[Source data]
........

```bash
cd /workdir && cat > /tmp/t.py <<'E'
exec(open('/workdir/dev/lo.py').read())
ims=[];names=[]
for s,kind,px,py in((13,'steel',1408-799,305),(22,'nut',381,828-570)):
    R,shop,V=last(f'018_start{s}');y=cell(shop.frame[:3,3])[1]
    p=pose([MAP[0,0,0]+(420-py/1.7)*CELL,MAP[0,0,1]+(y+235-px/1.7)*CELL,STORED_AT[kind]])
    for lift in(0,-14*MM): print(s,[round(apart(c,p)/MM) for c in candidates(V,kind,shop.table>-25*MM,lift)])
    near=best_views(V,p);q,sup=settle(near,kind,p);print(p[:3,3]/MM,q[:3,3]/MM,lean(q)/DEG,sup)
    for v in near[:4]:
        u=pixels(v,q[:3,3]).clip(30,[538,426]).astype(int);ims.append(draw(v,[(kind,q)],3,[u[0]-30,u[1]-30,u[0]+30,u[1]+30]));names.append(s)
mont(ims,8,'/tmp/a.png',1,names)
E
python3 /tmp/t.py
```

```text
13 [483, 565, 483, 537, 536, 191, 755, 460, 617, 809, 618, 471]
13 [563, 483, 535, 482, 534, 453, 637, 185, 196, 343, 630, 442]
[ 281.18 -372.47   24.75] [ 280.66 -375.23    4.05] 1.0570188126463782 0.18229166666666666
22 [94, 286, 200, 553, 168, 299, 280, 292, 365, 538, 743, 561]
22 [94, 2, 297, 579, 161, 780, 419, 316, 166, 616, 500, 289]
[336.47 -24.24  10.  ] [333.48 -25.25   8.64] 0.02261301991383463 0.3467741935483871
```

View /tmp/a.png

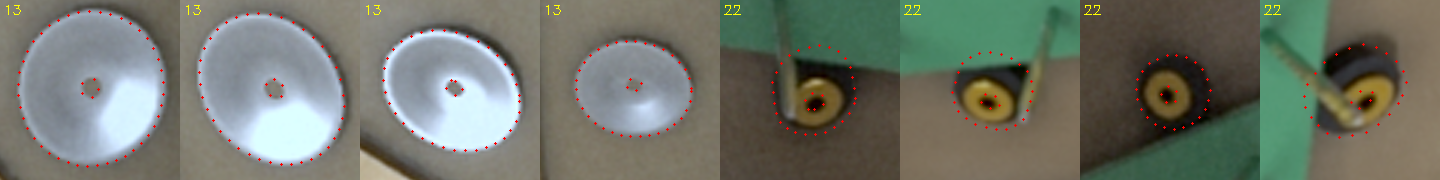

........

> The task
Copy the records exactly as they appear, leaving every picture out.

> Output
```bash
cd /workdir && cat > /tmp/t.py <<'E'
exec(open('/workdir/dev/lo.py').read())
ims=[];names=[]
for s,kind,px,py in((13,'steel',1408-799,305),(22,'nut',381,828-570)):
    R,shop,V=last(f'018_start{s}');y=cell(shop.frame[:3,3])[1]
    p=pose([MAP[0,0,0]+(420-py/1.7)*CELL,MAP[0,0,1]+(y+235-px/1.7)*CELL,STORED_AT[kind]])
    for lift in(0,-14*MM): print(s,[round(apart(c,p)/MM) for c in candidates(V,kind,shop.table>-25*MM,lift)])
    near=best_views(V,p);q,sup=settle(near,kind,p);print(p[:3,3]/MM,q[:3,3]/MM,lean(q)/DEG,sup)
    for v in near[:4]:
        u=pixels(v,q[:3,3]).clip(30,[538,426]).astype(int);ims.append(draw(v,[(kind,q)],3,[u[0]-30,u[1]-30,u[0]+30,u[1]+30]));names.append(s)
mont(ims,8,'/tmp/a.png',1,names)
E
python3 /tmp/t.py
```

```text
13 [483, 565, 483, 537, 536, 191, 755, 460, 617, 809, 618, 471]
13 [563, 483, 535, 482, 534, 453, 637, 185, 196, 343, 630, 442]
[ 281.18 -372.47   24.75] [ 280.66 -375.23    4.05] 1.0570188126463782 0.18229166666666666
22 [94, 286, 200, 553, 168, 299, 280, 292, 365, 538, 743, 561]
22 [94, 2, 297, 579, 161, 780, 419, 316, 166, 616, 500, 289]
[336.47 -24.24  10.  ] [333.48 -25.25   8.64] 0.02261301991383463 0.3467741935483871
```

View /tmp/a.png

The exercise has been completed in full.